Download or read book Novelties in the Heavens written by Jean Dietz Moss and published by University of Chicago Press. This book was released on 1993-03-15 with total page 372 pages. Available in PDF, EPUB and Kindle. Book excerpt: In this fascinating work, Jean Dietz Moss shows how the scientific revolution begun by Copernicus brought about another revolution as well—one in which rhetoric, previously used simply to explain scientific thought, became a tool for persuading a skeptical public of the superiority of the Copernican system. Moss describes the nature of dialectical and rhetorical discourse in the period of the Copernican debate to shed new light on the argumentative strategies used by the participants. Against the background of Ptolemy's Almagest, she analyzes the gradual increase of rhetoric beginning with Copernicus's De Revolutionibus and Galileo's Siderius nuncius, through Galileo's debates with the Jesuits Scheiner and Grassi, to the most persuasive work of all, Galileo's Dialogue. The arguments of the Dominicans Bruno and Campanella, the testimony of Johannes Kepler, and the pleas of Scriptural exegetes and the speculations of John Wilkins furnish a counterpoint to the writings of Galileo, the centerpiece of this study. The author places the controversy within its historical frame, creating a coherent narrative movement. She illuminates the reactions of key ecclesiastical and academic figures figures and the general public to the issues. Blending history and rhetorical analysis, this first study to look at rhetoric as defined by sixteenth- and seventeenth-century participants is an original contribution to our understanding of the use of persuasion as an instrument of scientific debate.

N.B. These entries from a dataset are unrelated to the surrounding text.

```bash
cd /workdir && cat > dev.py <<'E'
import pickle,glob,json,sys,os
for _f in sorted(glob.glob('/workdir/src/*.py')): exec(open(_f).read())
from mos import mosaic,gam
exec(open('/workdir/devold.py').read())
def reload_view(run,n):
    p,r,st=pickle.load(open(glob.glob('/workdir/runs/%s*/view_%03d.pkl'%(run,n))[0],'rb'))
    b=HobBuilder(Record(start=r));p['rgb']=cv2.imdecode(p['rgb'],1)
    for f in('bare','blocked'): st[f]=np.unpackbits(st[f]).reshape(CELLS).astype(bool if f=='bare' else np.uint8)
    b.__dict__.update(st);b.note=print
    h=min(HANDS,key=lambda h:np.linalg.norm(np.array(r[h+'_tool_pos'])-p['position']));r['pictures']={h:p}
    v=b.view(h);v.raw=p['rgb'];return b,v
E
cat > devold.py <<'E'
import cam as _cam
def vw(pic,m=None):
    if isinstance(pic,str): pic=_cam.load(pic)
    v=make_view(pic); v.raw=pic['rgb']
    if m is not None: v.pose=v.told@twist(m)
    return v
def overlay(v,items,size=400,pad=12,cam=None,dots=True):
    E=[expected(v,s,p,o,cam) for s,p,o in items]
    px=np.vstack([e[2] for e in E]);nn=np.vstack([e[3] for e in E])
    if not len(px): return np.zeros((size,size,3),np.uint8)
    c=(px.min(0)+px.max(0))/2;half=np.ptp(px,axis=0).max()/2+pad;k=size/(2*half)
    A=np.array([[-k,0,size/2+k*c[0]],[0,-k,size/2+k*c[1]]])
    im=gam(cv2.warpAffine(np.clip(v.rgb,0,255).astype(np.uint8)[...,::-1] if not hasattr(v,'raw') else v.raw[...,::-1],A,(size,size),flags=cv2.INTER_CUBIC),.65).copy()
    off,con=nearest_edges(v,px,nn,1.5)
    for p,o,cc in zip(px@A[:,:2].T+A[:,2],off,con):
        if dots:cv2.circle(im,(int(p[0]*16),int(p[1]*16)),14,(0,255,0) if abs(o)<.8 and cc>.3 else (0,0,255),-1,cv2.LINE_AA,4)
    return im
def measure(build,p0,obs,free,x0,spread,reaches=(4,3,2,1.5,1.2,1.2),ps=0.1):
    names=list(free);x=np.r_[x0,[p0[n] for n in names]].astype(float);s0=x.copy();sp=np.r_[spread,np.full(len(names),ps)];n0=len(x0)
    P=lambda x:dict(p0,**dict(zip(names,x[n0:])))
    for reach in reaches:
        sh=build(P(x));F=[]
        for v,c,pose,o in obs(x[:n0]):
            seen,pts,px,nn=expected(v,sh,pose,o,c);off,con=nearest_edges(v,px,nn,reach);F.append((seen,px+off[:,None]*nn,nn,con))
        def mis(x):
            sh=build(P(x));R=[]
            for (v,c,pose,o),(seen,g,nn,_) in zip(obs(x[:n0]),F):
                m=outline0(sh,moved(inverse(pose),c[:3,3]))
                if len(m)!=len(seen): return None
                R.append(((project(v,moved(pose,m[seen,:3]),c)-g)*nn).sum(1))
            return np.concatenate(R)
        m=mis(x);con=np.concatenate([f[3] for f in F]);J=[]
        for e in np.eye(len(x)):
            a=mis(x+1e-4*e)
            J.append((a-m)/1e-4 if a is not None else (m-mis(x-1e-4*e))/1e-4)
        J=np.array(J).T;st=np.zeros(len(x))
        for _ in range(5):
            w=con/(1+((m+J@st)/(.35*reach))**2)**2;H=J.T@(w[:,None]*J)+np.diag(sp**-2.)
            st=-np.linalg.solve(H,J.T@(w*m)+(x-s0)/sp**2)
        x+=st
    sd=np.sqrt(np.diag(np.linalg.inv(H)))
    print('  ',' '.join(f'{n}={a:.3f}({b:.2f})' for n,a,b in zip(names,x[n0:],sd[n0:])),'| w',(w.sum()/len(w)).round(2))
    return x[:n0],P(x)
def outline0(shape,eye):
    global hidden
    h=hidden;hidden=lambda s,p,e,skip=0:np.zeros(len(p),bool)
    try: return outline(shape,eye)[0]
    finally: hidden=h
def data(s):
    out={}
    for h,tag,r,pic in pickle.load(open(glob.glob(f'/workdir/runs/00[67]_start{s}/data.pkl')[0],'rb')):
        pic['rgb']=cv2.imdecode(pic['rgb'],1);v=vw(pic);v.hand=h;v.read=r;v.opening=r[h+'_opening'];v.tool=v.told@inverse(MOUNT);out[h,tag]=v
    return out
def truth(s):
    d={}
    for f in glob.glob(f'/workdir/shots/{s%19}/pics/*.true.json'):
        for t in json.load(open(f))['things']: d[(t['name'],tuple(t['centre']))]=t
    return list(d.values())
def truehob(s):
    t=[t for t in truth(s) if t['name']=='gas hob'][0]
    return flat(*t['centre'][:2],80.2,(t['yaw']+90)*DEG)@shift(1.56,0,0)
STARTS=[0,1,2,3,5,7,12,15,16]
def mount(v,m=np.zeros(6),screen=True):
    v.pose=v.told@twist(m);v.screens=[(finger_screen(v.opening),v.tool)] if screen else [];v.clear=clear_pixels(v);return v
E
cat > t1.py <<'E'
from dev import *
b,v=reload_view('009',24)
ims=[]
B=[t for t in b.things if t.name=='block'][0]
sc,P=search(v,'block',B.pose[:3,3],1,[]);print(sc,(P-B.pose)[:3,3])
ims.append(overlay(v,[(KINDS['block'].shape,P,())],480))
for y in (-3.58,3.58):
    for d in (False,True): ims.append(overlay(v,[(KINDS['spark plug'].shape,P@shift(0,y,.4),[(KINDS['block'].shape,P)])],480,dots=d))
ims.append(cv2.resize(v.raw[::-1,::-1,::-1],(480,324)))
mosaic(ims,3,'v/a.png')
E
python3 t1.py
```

Book Nicholas of Cusa and the Aristotelian Tradition

Download or read book Nicholas of Cusa and the Aristotelian Tradition written by Emmanuele Vimercati and published by Walter de Gruyter GmbH & Co KG. This book was released on 2020-07-06 with total page 248 pages. Available in PDF, EPUB and Kindle. Book excerpt: The volume focuses on the relation between Cusanus and Aristotle or the Aristotelian tradition. In recent years the attention on this topic has partially increased, but overall the scholarship results are still partial or provisional. The book thus aims at verifying more systematically how Aristotle and Aristotelianism have been received by Cusanus, in both their philosophical and theological implications, and how he approached the Aristotelian thought. In order to answer these questions, the papers are structured according to the traditional Aristotelian sciences and their reflection on Cusanus' thought. This allows to achieve some aspects of interest and originality: 1) the book provides a general, but systematic analysis of Aristotle's reception in Cusanus' thought, with some coherent results. 2) Also, it explores how a philosopher and theologian traditionally regarded as Neoplatonist approached Aristotle and his tradition (including Thomas Aquinas), what he accepted of it, what he rejected, and what he tried to overcome. 3) Finally, the volume verifies the attitude of a relevant Christian philosopher and theologian of the Humanistic age towards Aristotle.

Book Science and Religion  400 B C  to A D  1550

Download or read book Science and Religion 400 B C to A D 1550 written by Edward Grant and published by JHU Press. This book was released on 2006-03-10 with total page 334 pages. Available in PDF, EPUB and Kindle. Book excerpt: Grant illuminates how today's scientific culture originated with the religious thinkers of the Middle Ages.